The cost of buying property in Philippines: taxes & fees
Purchasing a property in the Philippines involves various costs beyond the price you see on a listing. Understanding these additional expenses is essential for making informed financial decisions.
This guide will outline the one-off costs associated with property purchases, including taxes and fees, and the ongoing expenses you can expect as a property owner. It will also highlight what to consider when exploring mortgage options as a non-resident.
One-off Purchase Costs
When buying property in the Philippines, expect one-off costs that can add significantly to your overall expenses. These typically include transfer taxes, notary fees, registration fees, and legal or conveyancing fees.
- Transfer tax: usually around 0.5% to 1.5% of the property's sale price, depending on the region.
- Notary costs can vary but typically range from 1% to 2% of the purchase price.
- Registration fees can be around 0.25% of the property's value.
Total Percentage to Budget
On top of the purchase price, budget approximately 6% to 8% for these one-off costs.

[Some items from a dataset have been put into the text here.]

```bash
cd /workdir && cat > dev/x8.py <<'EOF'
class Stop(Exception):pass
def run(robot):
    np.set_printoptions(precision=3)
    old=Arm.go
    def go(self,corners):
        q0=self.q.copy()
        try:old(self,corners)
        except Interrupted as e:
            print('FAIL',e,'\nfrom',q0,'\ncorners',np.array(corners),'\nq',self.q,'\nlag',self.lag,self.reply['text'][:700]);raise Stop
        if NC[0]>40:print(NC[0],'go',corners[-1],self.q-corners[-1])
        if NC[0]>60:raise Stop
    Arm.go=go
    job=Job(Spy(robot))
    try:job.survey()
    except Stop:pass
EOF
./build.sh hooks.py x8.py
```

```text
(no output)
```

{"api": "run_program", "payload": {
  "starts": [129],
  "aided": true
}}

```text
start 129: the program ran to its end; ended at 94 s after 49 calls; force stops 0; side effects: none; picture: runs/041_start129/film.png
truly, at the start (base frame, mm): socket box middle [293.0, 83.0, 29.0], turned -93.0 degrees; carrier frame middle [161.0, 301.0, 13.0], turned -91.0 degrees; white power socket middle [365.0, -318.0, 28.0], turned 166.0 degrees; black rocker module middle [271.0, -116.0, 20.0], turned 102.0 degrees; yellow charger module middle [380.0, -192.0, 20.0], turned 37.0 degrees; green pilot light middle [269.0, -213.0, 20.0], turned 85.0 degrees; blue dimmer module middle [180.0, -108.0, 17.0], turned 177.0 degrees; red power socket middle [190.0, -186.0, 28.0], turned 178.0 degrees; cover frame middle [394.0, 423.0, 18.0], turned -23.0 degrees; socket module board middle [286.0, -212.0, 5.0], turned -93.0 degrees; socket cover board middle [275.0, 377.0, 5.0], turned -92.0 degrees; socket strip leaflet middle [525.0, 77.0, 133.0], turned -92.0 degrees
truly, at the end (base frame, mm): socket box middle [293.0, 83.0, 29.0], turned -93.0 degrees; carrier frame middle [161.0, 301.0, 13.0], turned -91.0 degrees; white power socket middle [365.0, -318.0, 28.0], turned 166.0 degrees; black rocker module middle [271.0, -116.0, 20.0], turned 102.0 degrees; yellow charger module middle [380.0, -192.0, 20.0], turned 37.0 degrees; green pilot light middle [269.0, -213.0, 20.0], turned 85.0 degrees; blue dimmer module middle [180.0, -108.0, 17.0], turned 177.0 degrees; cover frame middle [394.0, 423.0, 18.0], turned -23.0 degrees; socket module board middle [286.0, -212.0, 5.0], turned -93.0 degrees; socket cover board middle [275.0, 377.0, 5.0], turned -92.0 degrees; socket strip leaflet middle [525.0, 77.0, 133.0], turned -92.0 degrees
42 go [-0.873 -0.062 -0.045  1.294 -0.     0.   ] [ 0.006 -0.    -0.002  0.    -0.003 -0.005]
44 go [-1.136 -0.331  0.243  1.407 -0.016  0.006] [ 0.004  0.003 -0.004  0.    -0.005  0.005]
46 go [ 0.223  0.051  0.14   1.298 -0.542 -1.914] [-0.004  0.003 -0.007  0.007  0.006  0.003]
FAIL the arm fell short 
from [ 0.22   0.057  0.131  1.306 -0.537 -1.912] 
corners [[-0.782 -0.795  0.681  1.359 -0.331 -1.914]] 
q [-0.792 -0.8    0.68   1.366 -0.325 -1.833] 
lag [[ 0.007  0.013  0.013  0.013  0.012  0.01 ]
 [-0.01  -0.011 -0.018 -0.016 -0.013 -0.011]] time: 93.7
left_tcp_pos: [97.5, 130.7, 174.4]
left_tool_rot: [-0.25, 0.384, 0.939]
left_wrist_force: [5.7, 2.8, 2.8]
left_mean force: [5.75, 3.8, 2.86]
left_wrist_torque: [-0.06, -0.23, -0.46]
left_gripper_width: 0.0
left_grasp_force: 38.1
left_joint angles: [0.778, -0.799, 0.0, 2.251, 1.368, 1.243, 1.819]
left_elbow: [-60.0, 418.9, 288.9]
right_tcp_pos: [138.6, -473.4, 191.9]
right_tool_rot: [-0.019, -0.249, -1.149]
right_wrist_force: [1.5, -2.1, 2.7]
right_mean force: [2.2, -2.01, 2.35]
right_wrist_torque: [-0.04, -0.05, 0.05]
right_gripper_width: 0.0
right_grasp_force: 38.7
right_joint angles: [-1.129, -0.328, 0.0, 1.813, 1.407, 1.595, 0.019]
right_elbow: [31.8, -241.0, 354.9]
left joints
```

This range will depend on the specific fees applicable in your region.
It's wise to involve a qualified local lawyer to better understand these potential expenses.
Worked Example
If you are considering a property priced at the typical median asking price of €184,000, you should be prepared for one-off costs.
Using a conservative estimate of 7% for total buying costs, this would result in an additional €12,880, bringing the overall cost to about €196,880.
Recurring Costs of Ownership
As a property owner, be aware of recurring costs such as annual property tax, community or condominium fees, utility bills, and insurance.
Annual property taxes generally fall between 1% to 2% of the property's assessed value. Utility costs will depend on consumption and local rates.
- Community or condo fees can vary widely, generally ranging from €20 to €150 per month.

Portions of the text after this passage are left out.